Стоя вокруг пустого сухого бассейна, мы слушали рассказ о постигшей Помпеи катастрофе и о письме Плиния-младшего Тациту, в котором он описывает, как шаталась под ногами земля и как море отошло от берега, оставив морских обитателей умирать на песке. Падал дождем черный пепел, который приняли за вечную темноту. Люди голосили и вопили. Молили о спасении и о ниспослании смерти. И когда занялась заря нового дня, и солнце поднялось, и лучи его пробились сквозь туман, Помпеи уже не существовало.

Константин на исторических примерах стал доказывать, что слепые силы природы не являются единственными разрушителями. Он говорил то же самое, о чем прежде думала я.

Он напомнил о построенном Нероном на Палатинском и Эквилинском холмах Золотом дворце, который должен был стать достойным владыки мира строительством — колоссом. Стены дворца покрывали роскошными фресками, внутренние помещения и сады были переполнены награбленными в Греции бесценными художественными сокровищами.

Но правившие после Нерона Тит и Траян хладнокровно позволили разрушить его дворец и заложить в честь себя термы. История знает немало таких примеров, когда правители разрушали построенное до них, а на месте разрушенного возводили новую постройку. И, как правило, если один возводил храм искусства, то другой разрушал его и на этом месте строил баню своего имени.

Феврония нуждалась во мне, чтобы поделиться впечатлениями.

— Посмотрите на эту камею! — показала она.

Я кивнула. Камея действительно заслуживала восхищения. Я не стала поправлять Февронию. Камея, камю — в конце концов не все ли равно! Разница лишь в двух-трех буквах. Главное, чтобы женщина знала, куда вешать украшение.

Я хмурилась. Потому что Мяртэн не стоял рядом со мной. Он отошел в сторону, словно почувствовав себя лишним.

— Где ваш друг работает? — спросила Феврония.

Зачем ей было это знать? Я ответила нехотя:

— В краеведческом музее.

Она удивилась:

— Это ведь не очень высокий пост?

— Да. Довольно скромный. А что?

— Нет, ничего. Знаете, — сказала Феврония сердечно, — иногда я верю, что вы хорошо ко мне относитесь.
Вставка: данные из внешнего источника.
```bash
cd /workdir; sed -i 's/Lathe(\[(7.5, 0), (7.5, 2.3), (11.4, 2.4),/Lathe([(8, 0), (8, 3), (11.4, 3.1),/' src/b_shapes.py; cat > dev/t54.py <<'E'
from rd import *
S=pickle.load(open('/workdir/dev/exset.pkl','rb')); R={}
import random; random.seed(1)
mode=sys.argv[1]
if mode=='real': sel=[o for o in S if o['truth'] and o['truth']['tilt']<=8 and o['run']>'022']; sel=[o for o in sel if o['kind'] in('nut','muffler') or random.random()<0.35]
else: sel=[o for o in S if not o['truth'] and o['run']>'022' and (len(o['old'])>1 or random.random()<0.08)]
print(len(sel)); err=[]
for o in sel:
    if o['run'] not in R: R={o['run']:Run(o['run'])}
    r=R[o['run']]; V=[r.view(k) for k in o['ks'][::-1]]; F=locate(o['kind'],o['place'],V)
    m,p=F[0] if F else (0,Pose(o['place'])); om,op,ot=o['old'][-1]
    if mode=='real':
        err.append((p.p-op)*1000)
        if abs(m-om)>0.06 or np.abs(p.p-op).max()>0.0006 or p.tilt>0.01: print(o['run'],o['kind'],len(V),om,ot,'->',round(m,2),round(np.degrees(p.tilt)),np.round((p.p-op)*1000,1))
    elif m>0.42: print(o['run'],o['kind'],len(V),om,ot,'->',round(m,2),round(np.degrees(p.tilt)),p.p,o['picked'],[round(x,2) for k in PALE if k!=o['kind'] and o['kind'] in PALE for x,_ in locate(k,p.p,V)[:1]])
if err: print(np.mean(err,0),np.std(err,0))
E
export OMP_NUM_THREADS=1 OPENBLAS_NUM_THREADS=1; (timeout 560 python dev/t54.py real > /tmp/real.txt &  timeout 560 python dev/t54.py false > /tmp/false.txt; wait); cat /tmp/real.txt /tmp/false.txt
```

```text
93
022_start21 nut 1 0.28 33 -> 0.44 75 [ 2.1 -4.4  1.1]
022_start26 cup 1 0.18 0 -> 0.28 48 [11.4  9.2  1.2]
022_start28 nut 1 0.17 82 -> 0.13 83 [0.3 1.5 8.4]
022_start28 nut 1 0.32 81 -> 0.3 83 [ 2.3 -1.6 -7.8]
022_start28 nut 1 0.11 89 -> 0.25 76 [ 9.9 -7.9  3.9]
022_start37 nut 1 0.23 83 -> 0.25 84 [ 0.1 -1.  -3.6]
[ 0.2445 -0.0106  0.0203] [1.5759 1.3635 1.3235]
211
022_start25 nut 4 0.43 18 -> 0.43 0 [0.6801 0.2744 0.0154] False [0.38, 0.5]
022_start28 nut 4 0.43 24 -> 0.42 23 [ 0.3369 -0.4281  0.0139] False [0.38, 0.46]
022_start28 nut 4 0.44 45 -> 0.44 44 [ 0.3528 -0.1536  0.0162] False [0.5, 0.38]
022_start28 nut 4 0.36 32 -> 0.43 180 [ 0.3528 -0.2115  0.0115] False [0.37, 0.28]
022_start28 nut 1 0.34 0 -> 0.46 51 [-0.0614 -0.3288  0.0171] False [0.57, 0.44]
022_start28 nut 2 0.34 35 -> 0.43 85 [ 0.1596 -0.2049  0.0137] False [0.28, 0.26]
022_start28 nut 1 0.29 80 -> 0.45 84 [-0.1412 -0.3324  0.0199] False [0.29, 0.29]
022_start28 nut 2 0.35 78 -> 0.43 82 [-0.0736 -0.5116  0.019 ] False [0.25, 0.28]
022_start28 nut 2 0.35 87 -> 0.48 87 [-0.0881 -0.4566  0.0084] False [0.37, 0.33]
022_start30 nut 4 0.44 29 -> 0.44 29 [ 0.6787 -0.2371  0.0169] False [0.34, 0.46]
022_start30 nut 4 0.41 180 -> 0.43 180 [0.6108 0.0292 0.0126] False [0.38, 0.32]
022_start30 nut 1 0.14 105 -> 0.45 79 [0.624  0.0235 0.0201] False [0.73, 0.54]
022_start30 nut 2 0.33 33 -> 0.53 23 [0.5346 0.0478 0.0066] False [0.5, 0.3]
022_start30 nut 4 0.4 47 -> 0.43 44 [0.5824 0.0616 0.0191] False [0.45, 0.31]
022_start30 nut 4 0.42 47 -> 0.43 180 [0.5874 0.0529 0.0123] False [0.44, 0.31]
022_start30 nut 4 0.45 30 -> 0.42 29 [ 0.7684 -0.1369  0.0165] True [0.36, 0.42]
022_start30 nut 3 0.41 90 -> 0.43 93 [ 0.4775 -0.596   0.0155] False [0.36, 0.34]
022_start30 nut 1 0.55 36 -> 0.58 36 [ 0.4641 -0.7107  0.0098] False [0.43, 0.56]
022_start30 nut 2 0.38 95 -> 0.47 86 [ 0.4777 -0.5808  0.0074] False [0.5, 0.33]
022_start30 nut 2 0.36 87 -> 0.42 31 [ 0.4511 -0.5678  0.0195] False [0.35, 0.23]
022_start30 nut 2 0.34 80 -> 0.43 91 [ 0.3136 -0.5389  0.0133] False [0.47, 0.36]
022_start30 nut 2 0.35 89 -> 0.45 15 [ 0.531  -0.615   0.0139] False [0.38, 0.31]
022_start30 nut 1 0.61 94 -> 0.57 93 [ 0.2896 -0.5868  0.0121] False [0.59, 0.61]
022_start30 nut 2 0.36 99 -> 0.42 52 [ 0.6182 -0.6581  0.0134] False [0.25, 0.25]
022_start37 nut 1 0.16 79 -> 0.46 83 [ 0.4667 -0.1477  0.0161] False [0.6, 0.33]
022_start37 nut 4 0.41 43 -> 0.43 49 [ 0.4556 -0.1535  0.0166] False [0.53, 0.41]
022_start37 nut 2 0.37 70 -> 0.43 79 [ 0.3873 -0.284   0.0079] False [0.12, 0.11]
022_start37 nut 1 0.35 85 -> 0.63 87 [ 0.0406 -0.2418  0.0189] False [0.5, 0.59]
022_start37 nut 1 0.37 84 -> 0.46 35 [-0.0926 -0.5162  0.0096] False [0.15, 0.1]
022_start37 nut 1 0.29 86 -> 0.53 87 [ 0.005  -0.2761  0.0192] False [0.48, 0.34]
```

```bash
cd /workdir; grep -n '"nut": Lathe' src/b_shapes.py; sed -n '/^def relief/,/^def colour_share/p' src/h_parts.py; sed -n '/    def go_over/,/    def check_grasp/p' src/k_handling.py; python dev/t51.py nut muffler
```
И мы вполне могли бы стать подругами. Но потом я опять не понимаю, что с вами происходит.

— Если бы я сама это знала.

— Я слыхала, что с людьми искусства трудно жить вместе, — сказала Феврония.

— Наверное.

Она хотела знать, почему так получается.

— Этого я не могу вам объяснить.

— Они слишком высокого мнения о себе. Но им было бы полезно иногда прислушиваться и к мнению народа.

— Вот видите, — сказала я ей. — Вы прекрасно на все отвечаете сами.

И Феврония обиделась. Я не стала объясняться. Время, отведенное на Помпеи, тоже чего-нибудь стоило, и не следовало бросать его на ветер.

Помпеи на девятнадцать столетий были похоронены под пеплом и лавой. Теперь же сюда являлись как на театральное представление. Подъезжали к воротам в роскошных лимузинах и машинах попроще. Всему миру требовалось знать о Помпеях. Мир хотел обязательно увидеть пса в смертной судороге, помпейские Торговый Дом и лавочки. Баню и театр.

Что касается театра, то при Нероне в Помпеях на десять лет запретили игры гладиаторов, поскольку во время одного представления вспыхнуло восстание. В те времена устраивали зрелища для того, чтобы отвлечь внимание народа от будничных трудностей жизни и вытеснить из мозгов недовольство. Видимо, дела Нерона были незавидными, если даже увеселительное заведение взбунтовалось.

Я думала, что pedotto тоже упомянет об этом. Но нет. Да и откуда ему, молодому человеку, знать историю своей страны, если в разные периоды истории ее трактовали по-разному в зависимости от интересов текущей политики.

Весь мир приезжает сюда, в Помпеи. Люди хотят своими собственными глазами увидеть обуглившуюся ковригу хлеба. Яичную скорлупу. Медицинские инструменты и швейные иглы.

И вдруг мною овладела безумная ревность. Я подумала снова о том же самом, о чем думала в Неаполе. Что достоинства эстонского народа известны только эстонцам. Ни его таланты, ни его трудолюбие не смогли привлечь к нему внимания, какое он заслужил, а вот раскопки из-под лавы или появление из-под растаявшего ледника могли бы вызвать к нему интерес и заставить разыскивать на географических картах. Но этого я не решилась пожелать своей родине. Может быть, это даже испугало бы ее, если бы вдруг возник столь большой интерес.